Whenever we use pictures in ${\mathbb{R}}^2$, or use the somewhat vague language of points and vectors, remember that these are just aids to our understanding, not substitutes for the actual mathematics that we will develop. Although we cannot draw good pictures in high-dimensional spaces, the elements of these spaces are as rigorously defined as elements of ${\mathbb{R}}^2$.

For example, $(2,-3,17,\pi ,\sqrt{2})$ is an element of ${\mathbb{R}}^5$, and we may casually refer to it as a point in ${\mathbb{R}}^5$ or a vector in ${\mathbb{R}}^5$, without worrying about whether the geometry of ${\mathbb{R}}^5$ has any physical meaning.

Geometric Intuition for Addition

Recall that we defined the sum of two elements of ${\mathbb{F}}^n$ to be the element of ${\mathbb{F}}^n$ obtained by adding corresponding coordinates. As we will now see, addition has a simple geometric interpretation in the special case of ${\mathbb{R}}^2$.

Suppose we have two vectors $u$ and $v$ in ${\mathbb{R}}^2$ that we want to add. Move the vector $v$ parallel to itself so that its initial point coincides with the end point of vector $u$, as shown here. The sum $u+v$ then equals the vector whose initial point of $u$ and whose end point equals the end point of $v$, as shown here.

Additive Inverse

We can continue to define more operations in ${\mathbb{F}}^n$, and look at the accompanying geometric interpretation in ${\mathbb{R}}^2$.

Definition: Additive Inverse

For $x\in {\mathbb{F}}^n$, the additive inverse of $x$, denoted by $-x$, is the vector $-x\in {\mathbb{F}}^n$ such that

$$x+(-x)=0$$

Thus, if $x=(x_1,\dots ,x_n)$, then $-x=(-x_1,\dots ,-x_n)$.

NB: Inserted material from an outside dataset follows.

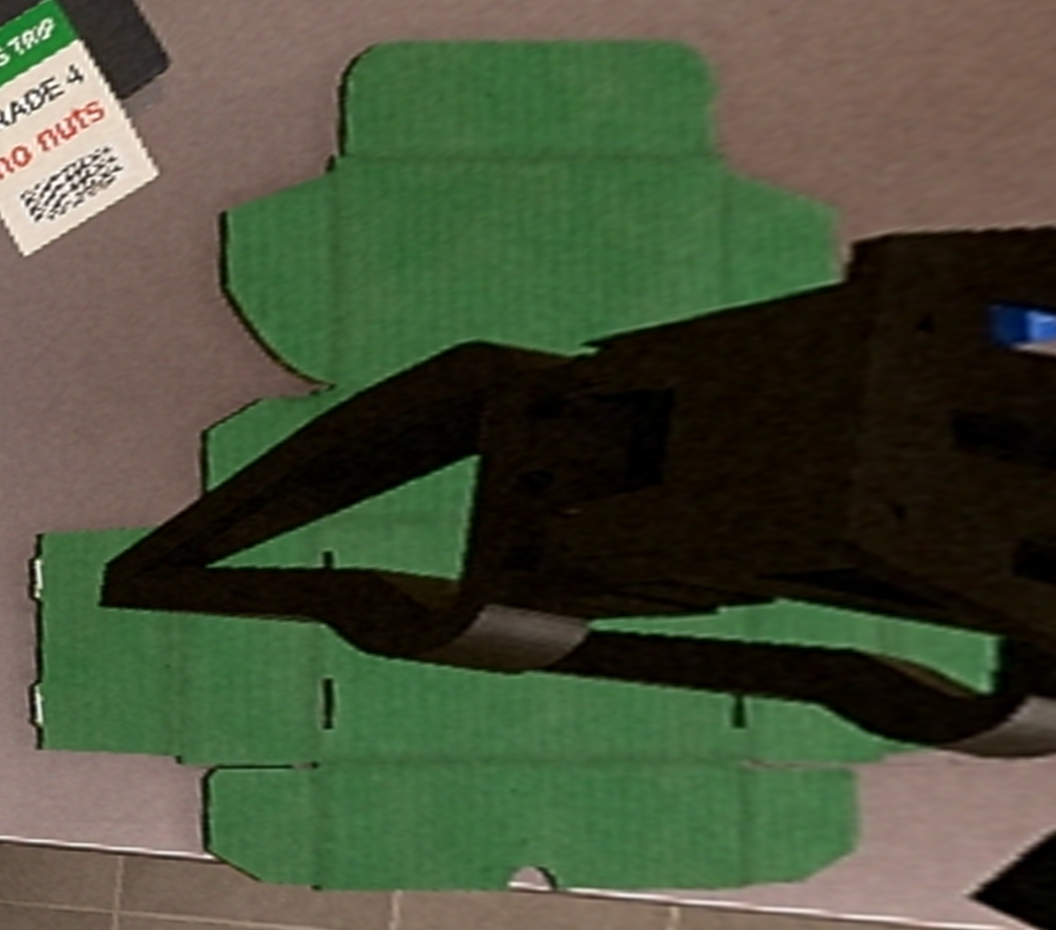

Geometrically, the additive inverse of a vector in ${\mathbb{R}}^2$ is the vector with the same length but pointing in the opposite direction.

Scalar Multiplication

Scalar multiplication will be central to our subject. Specifically, we need to define what it means to multiply an element of ${\mathbb{F}}^n$ by an element of $\mathbb{F}$.

Definition: Scalar Multiplication

The product of a number $\lambda$ and a vector in ${\mathbb{F}}^n$ is computed by multiplying each coordinate of the vector by $\lambda$:

$$\lambda (x_1,\dots ,x_n)=(\lambda x_1,\dots ,\lambda x_n)$$

Here, $\lambda \in \mathbb{F}$ and $(x_1,\dots ,x_n)\in {\mathbb{F}}^n$.

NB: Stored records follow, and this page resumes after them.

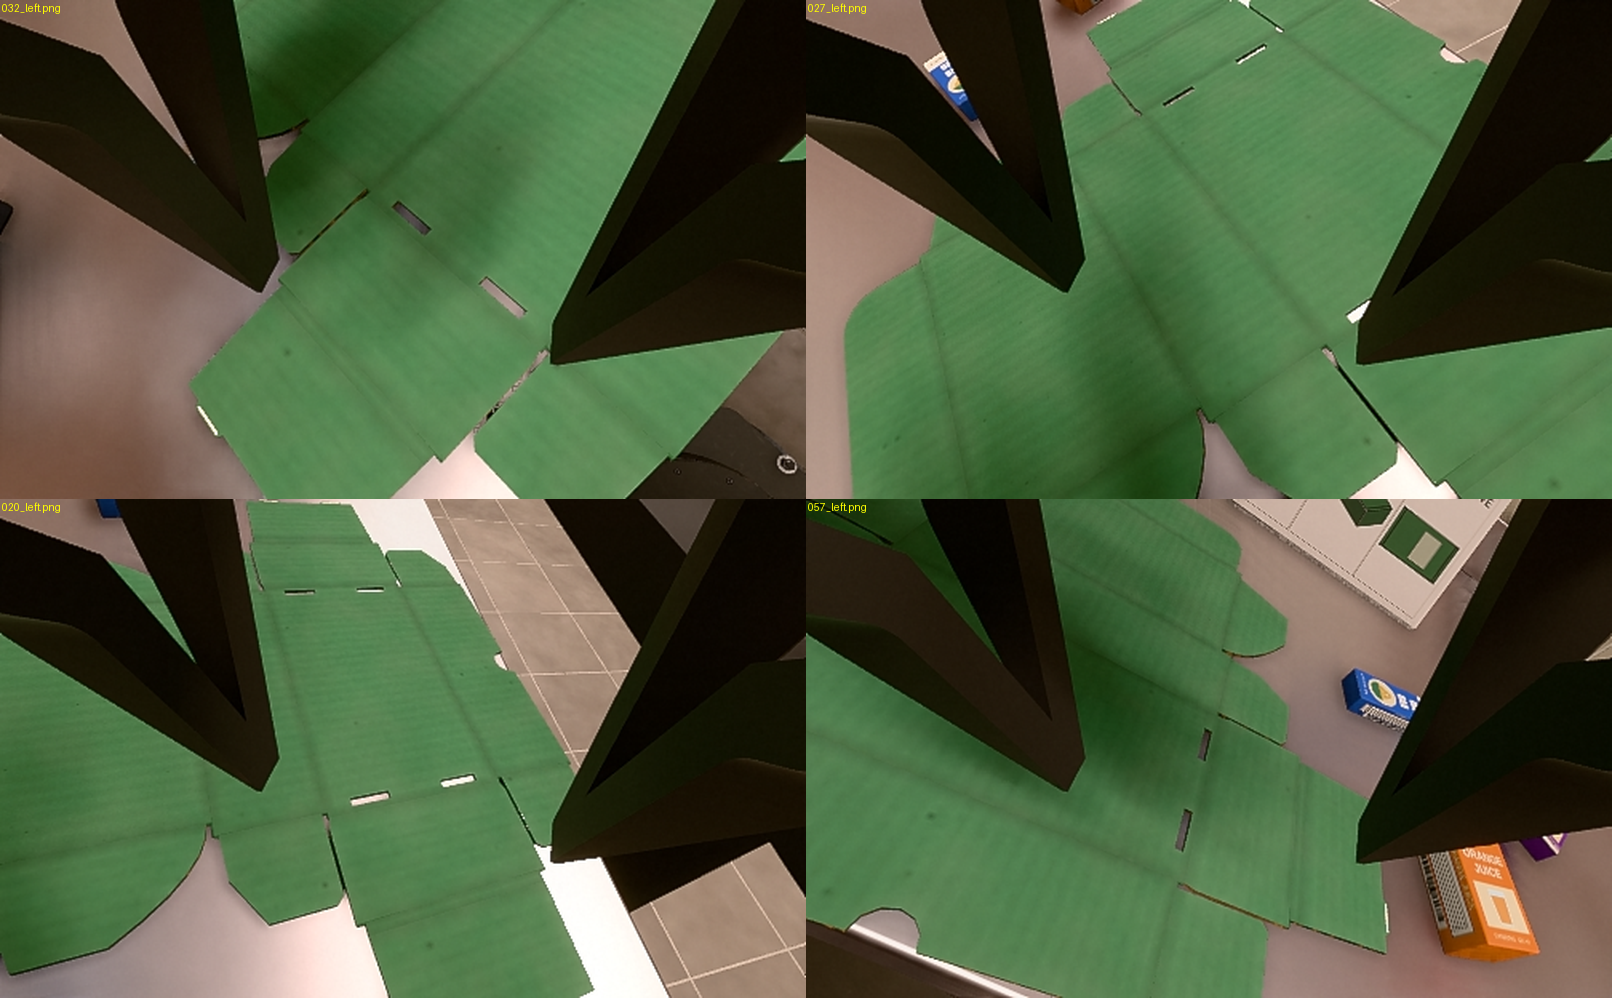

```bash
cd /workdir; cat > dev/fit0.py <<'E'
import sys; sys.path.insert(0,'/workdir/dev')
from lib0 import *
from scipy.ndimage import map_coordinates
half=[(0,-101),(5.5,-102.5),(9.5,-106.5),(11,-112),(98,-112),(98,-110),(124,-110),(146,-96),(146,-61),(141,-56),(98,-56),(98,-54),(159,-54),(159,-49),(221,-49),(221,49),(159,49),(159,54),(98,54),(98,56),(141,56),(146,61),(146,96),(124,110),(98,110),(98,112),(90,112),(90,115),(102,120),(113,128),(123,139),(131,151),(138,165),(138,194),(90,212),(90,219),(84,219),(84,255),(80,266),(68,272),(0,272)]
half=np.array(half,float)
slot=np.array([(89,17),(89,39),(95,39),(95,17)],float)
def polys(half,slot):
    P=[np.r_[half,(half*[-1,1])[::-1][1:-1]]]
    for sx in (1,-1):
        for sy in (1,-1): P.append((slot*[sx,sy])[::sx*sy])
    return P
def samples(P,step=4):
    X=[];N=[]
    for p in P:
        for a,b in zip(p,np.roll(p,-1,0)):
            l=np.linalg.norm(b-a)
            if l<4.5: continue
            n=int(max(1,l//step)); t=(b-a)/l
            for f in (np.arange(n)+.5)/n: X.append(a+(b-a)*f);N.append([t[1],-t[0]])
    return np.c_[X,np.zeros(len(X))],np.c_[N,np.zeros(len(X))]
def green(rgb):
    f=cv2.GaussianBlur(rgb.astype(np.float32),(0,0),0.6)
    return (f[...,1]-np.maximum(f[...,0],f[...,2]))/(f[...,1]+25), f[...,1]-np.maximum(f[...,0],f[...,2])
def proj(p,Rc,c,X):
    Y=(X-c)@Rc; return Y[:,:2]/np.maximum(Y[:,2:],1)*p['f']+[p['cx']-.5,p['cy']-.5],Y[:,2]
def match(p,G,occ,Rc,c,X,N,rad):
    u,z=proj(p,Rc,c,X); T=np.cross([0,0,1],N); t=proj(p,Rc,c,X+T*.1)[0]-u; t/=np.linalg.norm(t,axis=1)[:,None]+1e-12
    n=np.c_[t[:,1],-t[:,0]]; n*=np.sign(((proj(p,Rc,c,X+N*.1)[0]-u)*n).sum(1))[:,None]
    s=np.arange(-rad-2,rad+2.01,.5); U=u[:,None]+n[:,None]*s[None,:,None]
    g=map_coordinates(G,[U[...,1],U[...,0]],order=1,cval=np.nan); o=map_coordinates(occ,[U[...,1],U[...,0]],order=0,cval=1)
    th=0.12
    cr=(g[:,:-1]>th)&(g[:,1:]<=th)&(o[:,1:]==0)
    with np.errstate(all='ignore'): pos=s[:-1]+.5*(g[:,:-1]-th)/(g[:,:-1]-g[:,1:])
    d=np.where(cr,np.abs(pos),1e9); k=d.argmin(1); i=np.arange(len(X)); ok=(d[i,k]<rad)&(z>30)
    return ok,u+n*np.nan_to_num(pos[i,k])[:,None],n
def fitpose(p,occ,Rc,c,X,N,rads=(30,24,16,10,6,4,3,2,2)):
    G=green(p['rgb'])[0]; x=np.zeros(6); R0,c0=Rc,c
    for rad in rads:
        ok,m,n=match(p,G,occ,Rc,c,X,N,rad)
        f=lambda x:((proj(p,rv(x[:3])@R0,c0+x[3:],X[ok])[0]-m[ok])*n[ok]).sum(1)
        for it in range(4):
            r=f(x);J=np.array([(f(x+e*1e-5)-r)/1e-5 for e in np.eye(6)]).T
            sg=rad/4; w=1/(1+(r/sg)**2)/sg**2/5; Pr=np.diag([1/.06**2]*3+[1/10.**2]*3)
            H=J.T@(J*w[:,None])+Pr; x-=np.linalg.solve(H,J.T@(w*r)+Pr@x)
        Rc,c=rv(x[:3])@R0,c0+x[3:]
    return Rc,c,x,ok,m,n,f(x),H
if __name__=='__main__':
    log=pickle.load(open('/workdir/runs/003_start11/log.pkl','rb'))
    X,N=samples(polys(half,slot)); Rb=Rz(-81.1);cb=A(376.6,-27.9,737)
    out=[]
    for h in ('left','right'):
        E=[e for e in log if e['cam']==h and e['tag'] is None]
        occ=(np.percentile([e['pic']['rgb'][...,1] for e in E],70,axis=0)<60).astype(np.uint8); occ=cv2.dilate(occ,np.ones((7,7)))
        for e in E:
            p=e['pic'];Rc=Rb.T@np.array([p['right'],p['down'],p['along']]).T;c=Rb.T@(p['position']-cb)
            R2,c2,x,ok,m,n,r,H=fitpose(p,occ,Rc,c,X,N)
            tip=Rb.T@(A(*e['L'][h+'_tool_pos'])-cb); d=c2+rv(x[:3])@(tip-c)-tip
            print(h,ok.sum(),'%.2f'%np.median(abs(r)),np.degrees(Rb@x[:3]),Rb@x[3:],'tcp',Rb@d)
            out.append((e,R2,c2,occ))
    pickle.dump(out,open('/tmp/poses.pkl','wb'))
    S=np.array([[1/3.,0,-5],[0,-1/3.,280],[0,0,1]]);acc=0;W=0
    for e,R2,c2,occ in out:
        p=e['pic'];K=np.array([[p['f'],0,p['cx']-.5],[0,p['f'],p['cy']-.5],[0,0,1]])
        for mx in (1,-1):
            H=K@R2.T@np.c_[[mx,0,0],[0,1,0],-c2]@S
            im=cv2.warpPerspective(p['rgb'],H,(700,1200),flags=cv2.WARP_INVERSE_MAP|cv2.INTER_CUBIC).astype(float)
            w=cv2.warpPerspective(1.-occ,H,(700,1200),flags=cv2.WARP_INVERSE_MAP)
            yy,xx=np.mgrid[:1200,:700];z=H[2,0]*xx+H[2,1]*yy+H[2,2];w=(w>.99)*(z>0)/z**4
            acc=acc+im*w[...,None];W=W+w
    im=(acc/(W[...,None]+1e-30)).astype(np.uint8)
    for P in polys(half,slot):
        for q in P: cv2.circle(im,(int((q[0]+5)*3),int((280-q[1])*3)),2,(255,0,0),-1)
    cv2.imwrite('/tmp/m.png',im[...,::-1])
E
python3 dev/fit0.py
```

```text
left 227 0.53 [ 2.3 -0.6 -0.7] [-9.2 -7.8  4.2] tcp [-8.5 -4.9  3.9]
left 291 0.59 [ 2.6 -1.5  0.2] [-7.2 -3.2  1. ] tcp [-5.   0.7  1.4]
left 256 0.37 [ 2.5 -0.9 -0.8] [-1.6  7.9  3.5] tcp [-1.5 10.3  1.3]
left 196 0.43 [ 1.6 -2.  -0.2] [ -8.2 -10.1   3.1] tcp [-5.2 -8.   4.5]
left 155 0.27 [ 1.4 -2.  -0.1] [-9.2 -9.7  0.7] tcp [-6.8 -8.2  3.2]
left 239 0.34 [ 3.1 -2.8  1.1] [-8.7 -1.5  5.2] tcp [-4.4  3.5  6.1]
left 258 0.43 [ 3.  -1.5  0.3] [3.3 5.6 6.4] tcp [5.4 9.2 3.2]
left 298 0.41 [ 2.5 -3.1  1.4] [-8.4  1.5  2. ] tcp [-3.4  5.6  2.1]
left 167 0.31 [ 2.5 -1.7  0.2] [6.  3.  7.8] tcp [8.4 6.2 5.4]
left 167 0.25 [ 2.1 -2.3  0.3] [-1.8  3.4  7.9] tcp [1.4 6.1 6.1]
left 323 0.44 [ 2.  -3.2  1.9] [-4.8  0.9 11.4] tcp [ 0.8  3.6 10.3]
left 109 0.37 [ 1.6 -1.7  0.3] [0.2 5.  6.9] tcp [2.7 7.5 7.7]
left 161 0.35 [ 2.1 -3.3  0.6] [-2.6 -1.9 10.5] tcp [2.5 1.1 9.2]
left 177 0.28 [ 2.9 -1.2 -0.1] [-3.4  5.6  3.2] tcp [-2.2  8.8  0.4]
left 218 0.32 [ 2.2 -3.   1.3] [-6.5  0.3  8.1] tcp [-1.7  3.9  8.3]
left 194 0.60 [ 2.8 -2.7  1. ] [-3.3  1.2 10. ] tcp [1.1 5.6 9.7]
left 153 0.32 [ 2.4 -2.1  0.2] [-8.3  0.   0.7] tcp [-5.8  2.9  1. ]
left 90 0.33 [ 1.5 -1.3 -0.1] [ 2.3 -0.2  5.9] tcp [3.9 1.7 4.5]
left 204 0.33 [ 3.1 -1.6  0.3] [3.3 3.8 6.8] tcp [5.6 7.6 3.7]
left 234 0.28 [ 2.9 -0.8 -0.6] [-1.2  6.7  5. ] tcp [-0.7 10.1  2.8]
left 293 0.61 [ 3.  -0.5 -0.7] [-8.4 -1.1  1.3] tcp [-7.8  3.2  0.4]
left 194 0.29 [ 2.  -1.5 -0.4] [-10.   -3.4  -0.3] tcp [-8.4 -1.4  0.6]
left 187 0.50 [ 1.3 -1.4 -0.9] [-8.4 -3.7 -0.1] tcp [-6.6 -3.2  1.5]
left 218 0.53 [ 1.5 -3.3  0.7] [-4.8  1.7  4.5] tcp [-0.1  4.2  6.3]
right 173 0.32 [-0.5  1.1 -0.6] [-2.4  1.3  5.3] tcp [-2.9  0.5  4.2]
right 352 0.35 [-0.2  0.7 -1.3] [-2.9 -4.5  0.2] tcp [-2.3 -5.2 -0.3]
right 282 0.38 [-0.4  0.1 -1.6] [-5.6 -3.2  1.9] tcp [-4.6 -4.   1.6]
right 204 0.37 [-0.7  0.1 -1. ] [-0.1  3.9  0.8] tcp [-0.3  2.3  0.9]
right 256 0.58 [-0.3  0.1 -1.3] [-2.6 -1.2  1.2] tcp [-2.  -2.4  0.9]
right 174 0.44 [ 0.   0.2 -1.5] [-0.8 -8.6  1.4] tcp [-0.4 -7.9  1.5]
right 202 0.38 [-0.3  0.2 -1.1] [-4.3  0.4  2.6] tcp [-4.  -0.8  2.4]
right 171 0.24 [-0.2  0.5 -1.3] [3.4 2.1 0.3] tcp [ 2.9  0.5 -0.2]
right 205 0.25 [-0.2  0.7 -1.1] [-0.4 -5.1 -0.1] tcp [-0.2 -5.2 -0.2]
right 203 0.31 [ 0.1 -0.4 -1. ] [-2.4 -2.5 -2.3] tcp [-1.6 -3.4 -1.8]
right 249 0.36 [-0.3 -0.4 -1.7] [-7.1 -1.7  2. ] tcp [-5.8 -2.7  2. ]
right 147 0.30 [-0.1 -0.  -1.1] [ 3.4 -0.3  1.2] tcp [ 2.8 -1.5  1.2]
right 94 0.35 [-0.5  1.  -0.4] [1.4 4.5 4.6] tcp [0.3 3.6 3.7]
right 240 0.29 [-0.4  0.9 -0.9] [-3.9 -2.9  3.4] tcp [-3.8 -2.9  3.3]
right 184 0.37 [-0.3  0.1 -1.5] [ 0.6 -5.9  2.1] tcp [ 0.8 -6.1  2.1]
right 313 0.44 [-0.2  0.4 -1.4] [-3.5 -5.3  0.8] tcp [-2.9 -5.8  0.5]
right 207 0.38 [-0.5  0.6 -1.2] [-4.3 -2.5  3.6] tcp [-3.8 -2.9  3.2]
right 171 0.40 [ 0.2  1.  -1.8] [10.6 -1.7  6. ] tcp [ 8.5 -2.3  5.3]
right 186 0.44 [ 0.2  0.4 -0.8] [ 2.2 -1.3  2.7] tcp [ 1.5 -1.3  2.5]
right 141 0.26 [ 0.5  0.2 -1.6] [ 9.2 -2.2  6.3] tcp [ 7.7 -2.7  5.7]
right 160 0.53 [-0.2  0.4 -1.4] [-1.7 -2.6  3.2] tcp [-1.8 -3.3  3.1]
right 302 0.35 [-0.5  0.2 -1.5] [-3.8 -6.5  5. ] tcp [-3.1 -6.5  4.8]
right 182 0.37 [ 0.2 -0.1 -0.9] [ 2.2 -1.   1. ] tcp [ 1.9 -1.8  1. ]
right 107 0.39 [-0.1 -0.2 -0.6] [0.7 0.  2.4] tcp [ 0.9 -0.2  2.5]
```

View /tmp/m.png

Scalar multiplication has a nice geometric interpretation in ${\mathbb{R}}^2$. If $\lambda >0$ and $x\in {\mathbb{R}}^2$, $\lambda x$ is the vector that points in the same direction as $x$ and whose length is $\lambda$ times the length of $x$. In other words, to get $\lambda x$, we shrink or stretch $x$ by a factor of $\lambda$, depending on whether $\lambda <1$ or $\lambda >1$.

If $\lambda <0$ and $x\in {\mathbb{R}}^2$, then $\lambda x$ is the vector that points in the opposite direction to that of $x$ and whose length is $|\lambda |$ times the length of $x$.